Some examples of lumbar curve impairments and their effects include:

  • During hyperlordosis, L3 is shifted in front of the line of gravity. The more L3 moves forward of the gravity line (as in excessive hyperlordosis, e.g., in a sway back), the greater are these excessive forces on the posterior portion of the IVD, resulting in degeneration (cracking and tearing) of the annular fibers. In fact, the nucleus pulposus, which was centered under the lines of force running through L3 (by being slightly posterior within lumbar IVDs), is now being shifted forward of the line of gravity, etc. It now can actually become a fulcrum increasing the amount of compressive forces in the posterior portion of the IVD and the tensile (stretching) forces in the anterior portion of the IVD, much in the same way as shifting more weight to one side of a seesaw (teeter-totter). Osteophytes will begin to form anteriorly in order to try to hold or reinforce the stretching annular fibers, and also posteriorly to reinforce the posterior annular fibers from being crushed and broken down.
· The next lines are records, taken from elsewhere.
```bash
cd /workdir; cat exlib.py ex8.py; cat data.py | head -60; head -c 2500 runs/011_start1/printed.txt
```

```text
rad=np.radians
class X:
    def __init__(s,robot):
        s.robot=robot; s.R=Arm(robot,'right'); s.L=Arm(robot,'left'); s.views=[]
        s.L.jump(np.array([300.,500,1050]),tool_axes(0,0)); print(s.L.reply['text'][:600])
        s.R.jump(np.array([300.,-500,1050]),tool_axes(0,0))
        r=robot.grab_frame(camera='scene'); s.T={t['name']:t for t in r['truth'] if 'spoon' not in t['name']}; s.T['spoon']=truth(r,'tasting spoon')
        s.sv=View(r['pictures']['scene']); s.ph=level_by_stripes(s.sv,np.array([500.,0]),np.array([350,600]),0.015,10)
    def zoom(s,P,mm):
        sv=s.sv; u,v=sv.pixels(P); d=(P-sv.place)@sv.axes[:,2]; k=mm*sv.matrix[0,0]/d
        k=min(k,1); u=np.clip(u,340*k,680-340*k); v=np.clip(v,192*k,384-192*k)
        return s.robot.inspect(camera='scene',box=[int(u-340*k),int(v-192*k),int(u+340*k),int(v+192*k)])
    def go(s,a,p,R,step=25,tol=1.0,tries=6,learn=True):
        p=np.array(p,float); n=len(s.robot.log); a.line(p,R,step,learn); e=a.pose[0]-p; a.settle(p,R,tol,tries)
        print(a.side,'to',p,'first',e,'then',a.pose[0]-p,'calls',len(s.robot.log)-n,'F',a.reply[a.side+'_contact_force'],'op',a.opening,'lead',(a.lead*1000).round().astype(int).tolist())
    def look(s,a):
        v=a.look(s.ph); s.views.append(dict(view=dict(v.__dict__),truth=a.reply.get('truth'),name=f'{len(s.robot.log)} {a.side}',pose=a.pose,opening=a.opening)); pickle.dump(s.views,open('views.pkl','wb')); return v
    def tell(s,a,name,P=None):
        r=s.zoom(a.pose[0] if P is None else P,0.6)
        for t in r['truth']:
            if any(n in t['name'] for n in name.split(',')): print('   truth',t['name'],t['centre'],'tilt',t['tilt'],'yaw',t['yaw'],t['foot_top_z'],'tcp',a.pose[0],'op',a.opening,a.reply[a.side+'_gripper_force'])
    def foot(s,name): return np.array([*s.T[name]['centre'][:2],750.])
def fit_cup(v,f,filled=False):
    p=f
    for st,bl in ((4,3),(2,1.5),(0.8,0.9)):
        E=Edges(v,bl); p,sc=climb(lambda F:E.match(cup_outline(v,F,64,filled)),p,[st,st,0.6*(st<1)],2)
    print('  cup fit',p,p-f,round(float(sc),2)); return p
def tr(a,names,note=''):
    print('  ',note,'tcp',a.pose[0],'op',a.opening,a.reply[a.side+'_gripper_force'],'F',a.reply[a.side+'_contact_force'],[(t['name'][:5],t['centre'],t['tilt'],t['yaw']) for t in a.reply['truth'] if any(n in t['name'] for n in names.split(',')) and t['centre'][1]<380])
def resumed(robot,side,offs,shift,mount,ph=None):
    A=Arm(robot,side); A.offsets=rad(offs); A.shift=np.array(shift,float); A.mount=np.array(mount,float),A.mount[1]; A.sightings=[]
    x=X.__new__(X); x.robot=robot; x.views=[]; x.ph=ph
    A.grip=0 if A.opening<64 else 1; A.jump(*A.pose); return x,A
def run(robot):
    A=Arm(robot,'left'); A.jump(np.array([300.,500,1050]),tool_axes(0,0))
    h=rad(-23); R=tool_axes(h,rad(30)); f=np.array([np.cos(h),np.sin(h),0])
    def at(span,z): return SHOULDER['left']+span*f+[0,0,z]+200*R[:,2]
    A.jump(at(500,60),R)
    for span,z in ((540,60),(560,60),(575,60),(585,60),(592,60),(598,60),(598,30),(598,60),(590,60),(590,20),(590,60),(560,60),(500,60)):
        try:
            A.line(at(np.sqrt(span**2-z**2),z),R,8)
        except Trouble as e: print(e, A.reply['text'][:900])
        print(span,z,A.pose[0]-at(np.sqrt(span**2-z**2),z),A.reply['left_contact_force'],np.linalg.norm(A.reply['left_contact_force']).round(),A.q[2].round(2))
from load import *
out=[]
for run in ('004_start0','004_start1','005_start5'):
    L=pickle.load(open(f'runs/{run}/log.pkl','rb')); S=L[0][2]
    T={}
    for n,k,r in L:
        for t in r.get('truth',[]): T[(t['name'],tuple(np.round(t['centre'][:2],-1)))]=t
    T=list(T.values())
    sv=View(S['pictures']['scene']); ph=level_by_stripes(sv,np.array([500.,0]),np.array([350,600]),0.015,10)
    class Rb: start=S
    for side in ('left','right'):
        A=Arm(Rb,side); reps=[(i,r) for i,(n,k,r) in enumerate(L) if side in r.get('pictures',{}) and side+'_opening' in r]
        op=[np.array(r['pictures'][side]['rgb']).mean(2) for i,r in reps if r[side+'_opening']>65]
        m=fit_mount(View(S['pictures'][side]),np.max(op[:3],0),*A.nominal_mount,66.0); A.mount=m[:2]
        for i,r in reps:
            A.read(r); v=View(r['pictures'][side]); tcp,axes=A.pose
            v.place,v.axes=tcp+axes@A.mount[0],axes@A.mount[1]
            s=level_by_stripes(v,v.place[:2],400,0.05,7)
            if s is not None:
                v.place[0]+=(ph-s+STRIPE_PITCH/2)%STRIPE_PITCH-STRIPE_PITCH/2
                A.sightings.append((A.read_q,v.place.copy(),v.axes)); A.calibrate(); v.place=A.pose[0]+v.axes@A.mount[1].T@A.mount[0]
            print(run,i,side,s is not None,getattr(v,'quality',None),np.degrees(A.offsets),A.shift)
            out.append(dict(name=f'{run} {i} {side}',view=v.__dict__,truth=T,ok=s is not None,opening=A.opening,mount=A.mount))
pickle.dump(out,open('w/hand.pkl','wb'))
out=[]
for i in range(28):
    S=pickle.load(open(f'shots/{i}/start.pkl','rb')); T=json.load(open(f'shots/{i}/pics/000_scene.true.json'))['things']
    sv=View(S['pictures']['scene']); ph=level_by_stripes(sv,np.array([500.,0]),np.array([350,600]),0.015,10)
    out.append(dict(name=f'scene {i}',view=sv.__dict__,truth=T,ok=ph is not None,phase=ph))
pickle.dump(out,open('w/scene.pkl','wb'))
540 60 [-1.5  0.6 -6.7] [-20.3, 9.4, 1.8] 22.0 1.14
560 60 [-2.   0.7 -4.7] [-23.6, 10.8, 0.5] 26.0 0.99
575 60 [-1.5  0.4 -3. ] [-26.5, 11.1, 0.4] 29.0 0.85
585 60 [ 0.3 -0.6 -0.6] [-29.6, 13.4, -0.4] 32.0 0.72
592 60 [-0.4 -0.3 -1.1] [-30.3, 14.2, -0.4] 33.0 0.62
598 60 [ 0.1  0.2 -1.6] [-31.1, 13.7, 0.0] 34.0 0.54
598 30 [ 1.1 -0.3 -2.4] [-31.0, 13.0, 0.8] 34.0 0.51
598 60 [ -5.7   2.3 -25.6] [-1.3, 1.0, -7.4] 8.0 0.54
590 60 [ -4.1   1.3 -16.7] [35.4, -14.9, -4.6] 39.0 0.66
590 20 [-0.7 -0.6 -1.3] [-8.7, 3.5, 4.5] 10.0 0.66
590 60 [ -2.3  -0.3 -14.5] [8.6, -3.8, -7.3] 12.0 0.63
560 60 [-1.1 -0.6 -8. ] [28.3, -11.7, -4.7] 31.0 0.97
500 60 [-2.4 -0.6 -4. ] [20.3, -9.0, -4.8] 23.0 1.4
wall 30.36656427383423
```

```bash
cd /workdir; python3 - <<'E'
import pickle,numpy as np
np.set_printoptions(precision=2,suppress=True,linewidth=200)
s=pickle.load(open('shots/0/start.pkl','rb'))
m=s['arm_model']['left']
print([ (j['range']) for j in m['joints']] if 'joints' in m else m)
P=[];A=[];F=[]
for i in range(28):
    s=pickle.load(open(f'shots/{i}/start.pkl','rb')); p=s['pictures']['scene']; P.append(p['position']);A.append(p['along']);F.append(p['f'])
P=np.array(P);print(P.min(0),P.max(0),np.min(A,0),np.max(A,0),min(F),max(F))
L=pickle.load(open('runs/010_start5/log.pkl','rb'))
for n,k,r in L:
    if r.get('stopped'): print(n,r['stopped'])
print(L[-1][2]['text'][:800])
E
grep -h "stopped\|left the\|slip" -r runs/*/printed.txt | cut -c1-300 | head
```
  • Further, this shift of force or weight may make the facet joints become weight-bearing. This will speed up osteoarthritic changes in these joints. The pars articularis will also receive excessive force and may crack. Ligaments around the facet joint become shortened and so can no longer appropriately guide the movements of the facet joints nor properly stabilize the joints at their end-range. This permits excessive side-bending and rotation within the lumbar spine. All of this can also threaten impingement of nerve roots by decreasing the size of the neural foramen.
  • A scoliosis (rotoscoliosis) is a lateral curve; a side-bending and rotation in the spine. In the lumbar spine, L3 shifts away from the side to which the spine is bent. As a sustained orientation (posture) of the spine, changes (as in hyperlordosis) to the forces running through the lumbar spine (from above and below) will occur. However, with a scoliosis, the compression happens on the concave side, and the increased tensile forces happen on the convex side. With the addition of rotation (that happens in a scoliosis) the compressive forces are increased within both the disc and the facet joints on the concave side.
  • During hypolordosis, L3 may remain somewhat in the line of gravity. However, the flatness of the lumbar spine (from its flexed position, relative to the pelvis) is what changes the lines of force running through the IVD in this case. Now compression occurs in the anterior portion of the disc and tensile in the posterior portion of the disc. The facet joints are gapped excessively, and can no longer momentarily help with weight- bearing during extension of the lumbar spine, nor appropriately guide motions within each spinal motion segment. Stretch (tensile) forces occur to the posterior ligaments and facet joint capsules. e stretch of ligaments around the facet joints will cause these ligaments and joint capsules to undergo excessive tensile force on flexion, rotation, and side-bending: either as individual motions, or especially during a combined motion of all three. Thus making it easier to strain and tear these ligaments, especially if the person is carrying or lifting something.

Due to these changes in the curve of the lumbar spine, we can clearly see how the possibility of injury to the structures of the vertebrae will increase as the deviation of L3 (and all vertebrae) increases from a neutral position. These postural deviations may well play a part in the predisposing factors (or even causes) of most lumbar spine impairments and dysfunctions.